[PATCHv3 8/9] ARM: OMAP2+: AM33XX: Basic suspend resume support

Vaibhav Bedia vaibhav.bedia at gmail.com
Fri Aug 30 13:39:21 EDT 2013


On Tue, Aug 27, 2013 at 5:45 PM, Kevin Hilman <khilman at linaro.org> wrote:
[...]
>
> Looking closer at this code as I'm trying to fully get my head around
> all the IPC, I have some more comments.
>
> I think the split between pm33xx.c and the M3 driver is still confusing
> here.  For example, am33xx_ping_wkup_m3(),
> am33xx_m3_state_machine_reset() and the guts of am33xx_pm_begin() all
> belong inside the M3 driver, along with all the wakeup_src stuff, which
> is info coming from the M3.
>
> IOW, the communication with M3 should be abstracted from pm33xx by the
> M3 driver (or possibly an eventual remoteproc/rpmsg implementation) with
> a well defined API.  In this implementation, the interface is pretty
> fuzzy and mixed between pm33xx.c and wkup_m3.c.
>
>

The reason for the current split was to have the M3 driver just do the minimal
that's needed to talk to get M3 and MPU talking. What made me do it this way
was to attempt to address a previous comment on keeping options open for folks
to use M3 for things other than PM stuff. The IPC stuff is how
implementors of the
firmware (anything other than the PM one that TI provides) want it to be.

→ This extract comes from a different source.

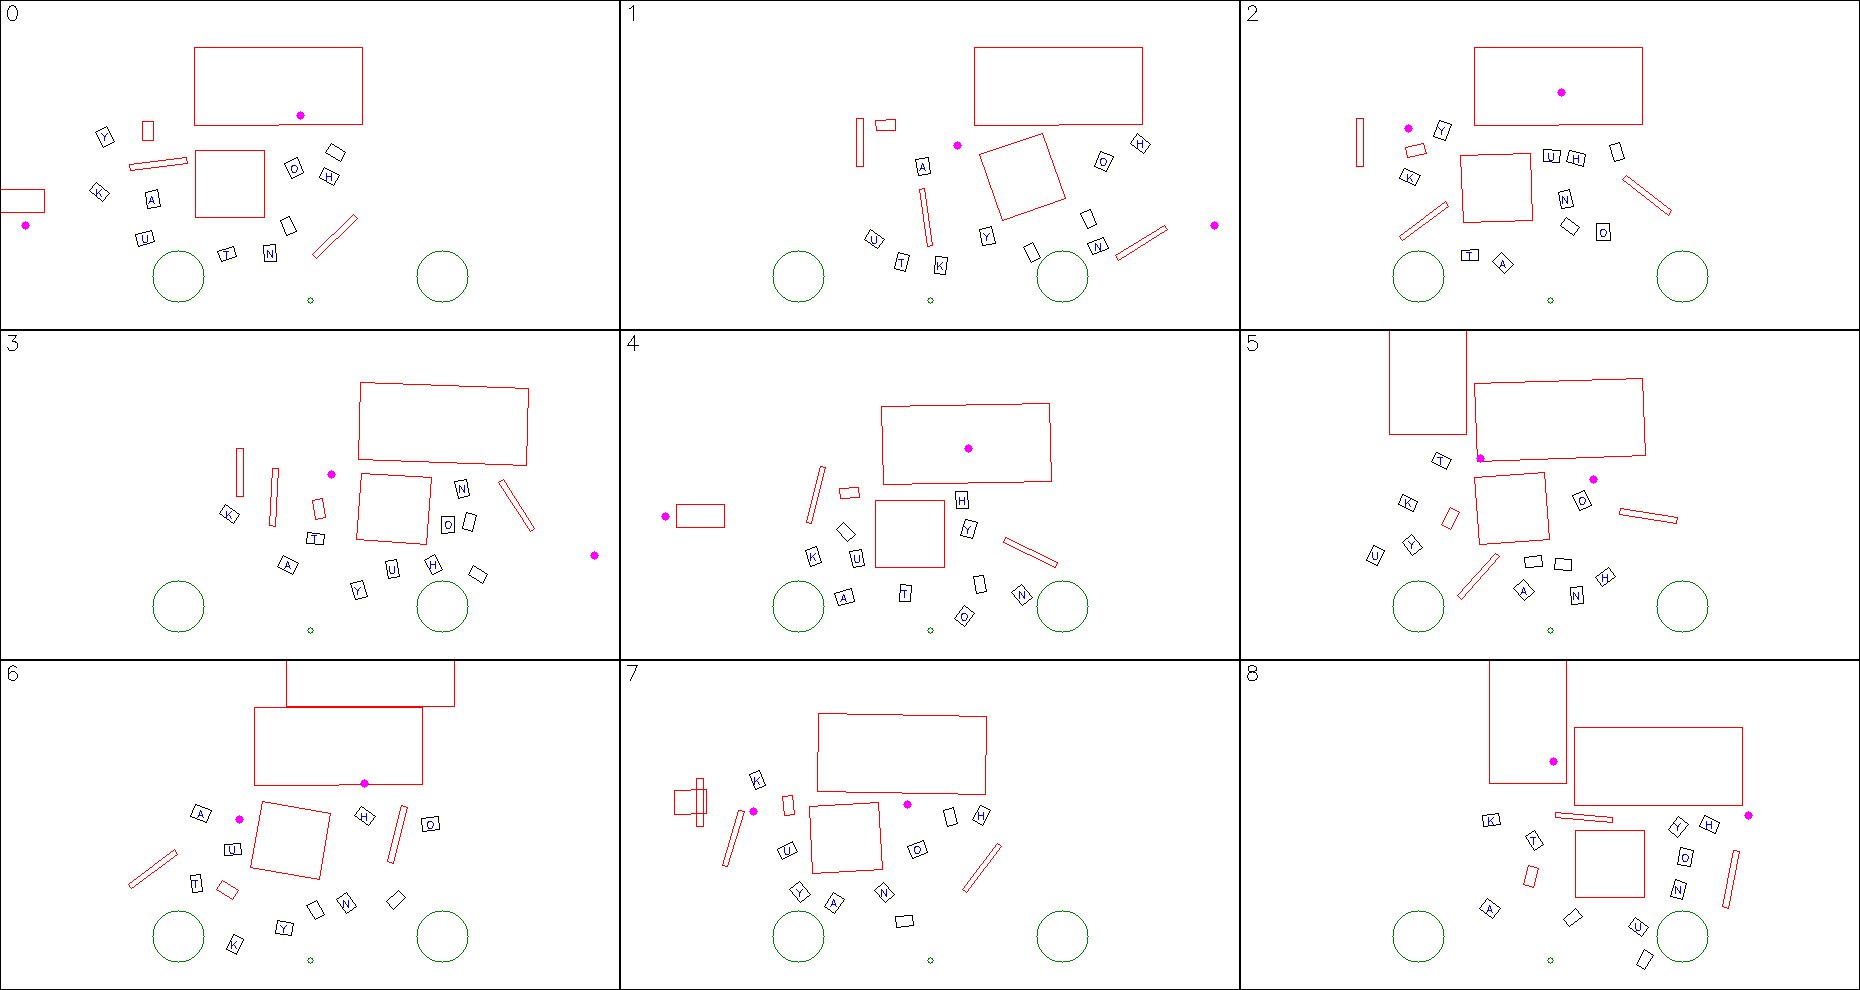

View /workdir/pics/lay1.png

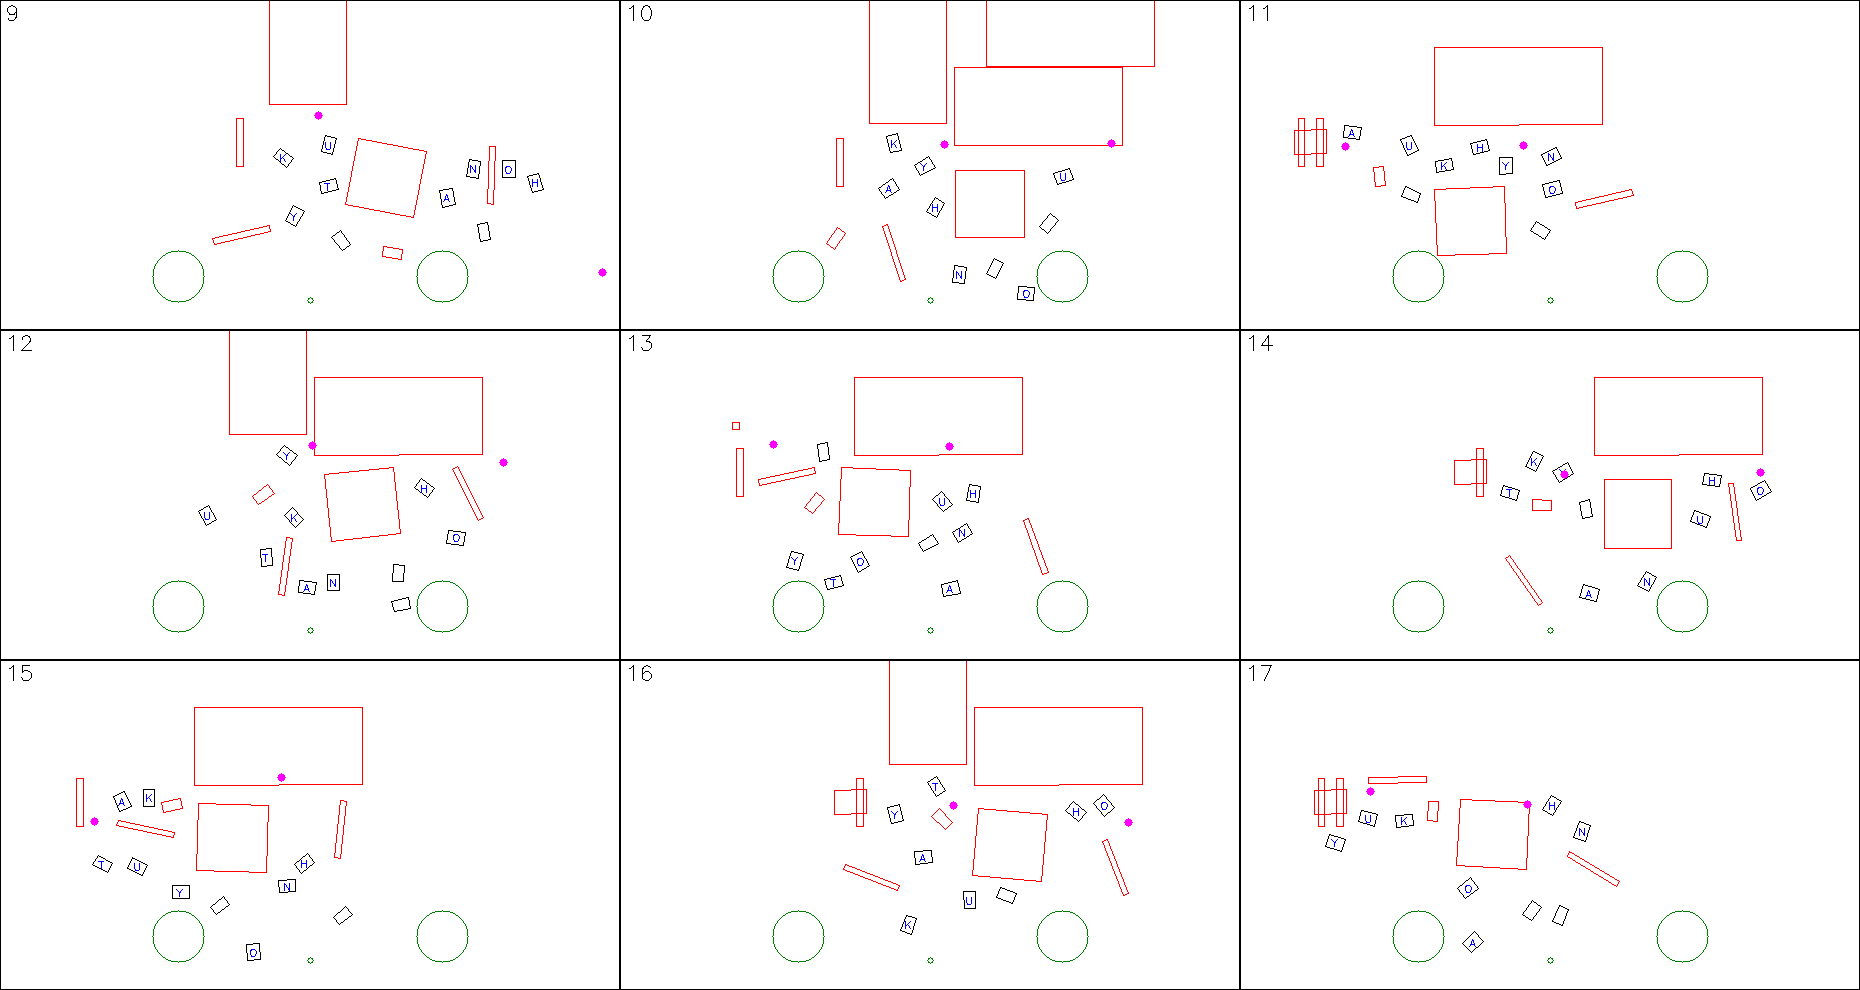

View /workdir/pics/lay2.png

The top level idea was to have the users of the firmware (PM in this case)
decide what functionality they want when talking to M3. They are also free to
decide the register bitfield layout and other IPC details.

This was also a feeble attempt to keep things extensible for AM437x where
in addition to the broken mailbox usage there's now a control module bit
to trigger the interrupt to M3 (what's worse? pick one that you hate more ;)
The AM437x PM routines could then just register different callbacks that
are triggered when the M3 interrupts the MPU.

Hope this clears up some of the confusion.